Newsletter - August 2018 - IA: Autonomous cars of tomorrow
Newsletter August 2018
That's it, it's back to school and our newsletters resume! We return with a subject that fascinates us and animates our platform of socially responsible digital tasks: Artificial intelligence (AI).
With the rise of new technologies and the transfer of tomorrow's society to digital, artificial intelligence is gaining ground in our daily lives. It impacts all sectors of the global economy.
What is artificial intelligence? It is a set of techniques (machine learning, deep learning, computer vision, natural language processing,...) that allow machines to imitate a form of human intelligence (mainly through simple and repetitive tasks). Today, artificial intelligence is at the heart of all the development strategies of major industrial sectors such as automotive, real estate, health, etc. with object or image recognition. Indeed, we have several concrete examples in the course of experimentation that deserve to be interested in it as the autonomous car that uses the technique of visual recognition, from the deep learning.
Artificial intelligence exists today thanks to the assimilation of billions of data (Big data), instruments that allows the machine to understand and learn to the machine to think like humans. This data transferred to the machine remains a complex challenge for the AI. Indeed, there is still progress so that the machine can see and think or decide as a human.
Deep-learning is a sub-category of automatic learning (Machine learning), a sub-domain of artificial intelligence. Thanks to deep learning, An algorithm can be programmed to detect certain shapes and details from images coming from a video camera. Depending on the assigned database, they will be able to spot an individual wanted in a crowd, detect the satisfaction rate at the exit of a store by detecting smiles, etc.
According to Jean Ponce, a researcher in artificial vision and director of the Department of Informatics at ENS, « Recognizing an object poses a lot of problems, an object does not have the same appearance depending on the angle of the shot, and two chairs do not have the same shape, color and texture, for example. » . In the same way, a human or animal does not have the same shape depending on their position or from the viewpoint of the image, which increases the difficulty of identifying them for the machine. How can an independent car differentiate a hitchhiker from a police officer who beckons to stop? A plastic bag on the road of a stone to avoid?
Let's take the case of the autonomous car:
Today, Tesla sells more than 250 000 cars that are already on the road. Each of these cars have high quality cameras and sensors to capture the environment, the world around them. Video footage collected by a fleet of this size can fuel a learning system using deep learning, a technique based on artificial neural networks, has properties " Very similar to the human visual system ». Other companies that sell autonomous cars also use this new feature, which is to track objects through capturing data from videos.
As the artificial vision industry moves from identifying simple objects to tracking objects, we need tools to annotate the video stream and allow machines to recognize and decide to act according to different Situations that would arise in front of them. To achieve this, AI specialists try to teach the machines to recognize these forms through supervised learning. For example, to allow a program to recognize a dog, it is necessary to "train" it by providing many images of dogs, so that it can then be able to spot on new images.
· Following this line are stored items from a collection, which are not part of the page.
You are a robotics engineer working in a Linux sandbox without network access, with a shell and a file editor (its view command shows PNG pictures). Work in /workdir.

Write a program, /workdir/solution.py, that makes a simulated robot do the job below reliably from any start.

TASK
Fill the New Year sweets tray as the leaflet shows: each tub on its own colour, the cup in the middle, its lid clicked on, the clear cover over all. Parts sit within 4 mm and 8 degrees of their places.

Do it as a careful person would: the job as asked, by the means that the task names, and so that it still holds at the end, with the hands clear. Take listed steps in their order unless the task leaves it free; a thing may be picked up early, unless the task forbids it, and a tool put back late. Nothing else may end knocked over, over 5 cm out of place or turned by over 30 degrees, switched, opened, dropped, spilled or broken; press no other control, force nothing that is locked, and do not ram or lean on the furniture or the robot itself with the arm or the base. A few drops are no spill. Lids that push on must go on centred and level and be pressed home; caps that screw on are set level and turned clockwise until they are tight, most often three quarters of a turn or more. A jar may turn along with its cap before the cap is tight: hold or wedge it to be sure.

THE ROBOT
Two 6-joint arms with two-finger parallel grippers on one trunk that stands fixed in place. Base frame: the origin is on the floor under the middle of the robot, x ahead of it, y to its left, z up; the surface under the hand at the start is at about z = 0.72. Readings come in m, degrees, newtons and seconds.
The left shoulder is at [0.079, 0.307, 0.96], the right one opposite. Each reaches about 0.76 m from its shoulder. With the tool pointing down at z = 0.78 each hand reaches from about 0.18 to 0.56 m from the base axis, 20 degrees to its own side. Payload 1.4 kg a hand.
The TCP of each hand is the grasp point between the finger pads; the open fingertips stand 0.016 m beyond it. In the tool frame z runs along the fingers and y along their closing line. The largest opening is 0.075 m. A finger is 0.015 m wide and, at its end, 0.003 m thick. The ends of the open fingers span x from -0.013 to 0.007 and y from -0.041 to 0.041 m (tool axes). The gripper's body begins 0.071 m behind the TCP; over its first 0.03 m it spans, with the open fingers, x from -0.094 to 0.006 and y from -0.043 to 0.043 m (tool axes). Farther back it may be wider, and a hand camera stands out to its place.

That is why Stanford University's Vision Lab, in the United States, has developed Imagent, a database of hundreds of thousands of images, all carefully labeled by hand, made available to researchers who need them.
The traditional approach to an object-tracking project is to divide the video into individual images, and then annotate each image separately, ensuring consistent identifiers for each single object in sequential images. Being a difficult job, special attention to detail is necessary for the annotation of these videos by an external support to the intelligent platform that drives the machine.
Thanks to the video annotation for object recognition, an entire video sequence can be evaluated as a whole, as the clip contains 2 images or 2 000 images. This feature makes it easier and faster to track a single object, even if it's moved, from the beginning to the end of a video. If the object disappears from the camera view and reappears later (remember to overtake a cyclist in traffic to blow them up at the next intersection). The precision is now adaptable thanks to the video annotation tool according to the density of the captured objects.
Our intelligent, socially responsible digital task platform is currently capable of:
In order to allow machines to recognize objects, shapes, animals and much more. Among the projects that our community had the opportunity to work on, we had:
The intelligence of our community of Hiteuses allied with the intelligence of our platform will allow your robot training projects, machines to grow.
Today, our community brings together more than 490 people from 11 developing countries in Francophone and Anglophone Africa. We allow them to earn additional income by carrying out the digital tasks of our platform and train them to be actors of the digital world of tomorrow. In fact, the world is transforming and in the face of these major challenges, training will play a major role. Isahit's mission is also to help the threatened and developing populations, to integrate the digital world of tomorrow to avoid a digital divide.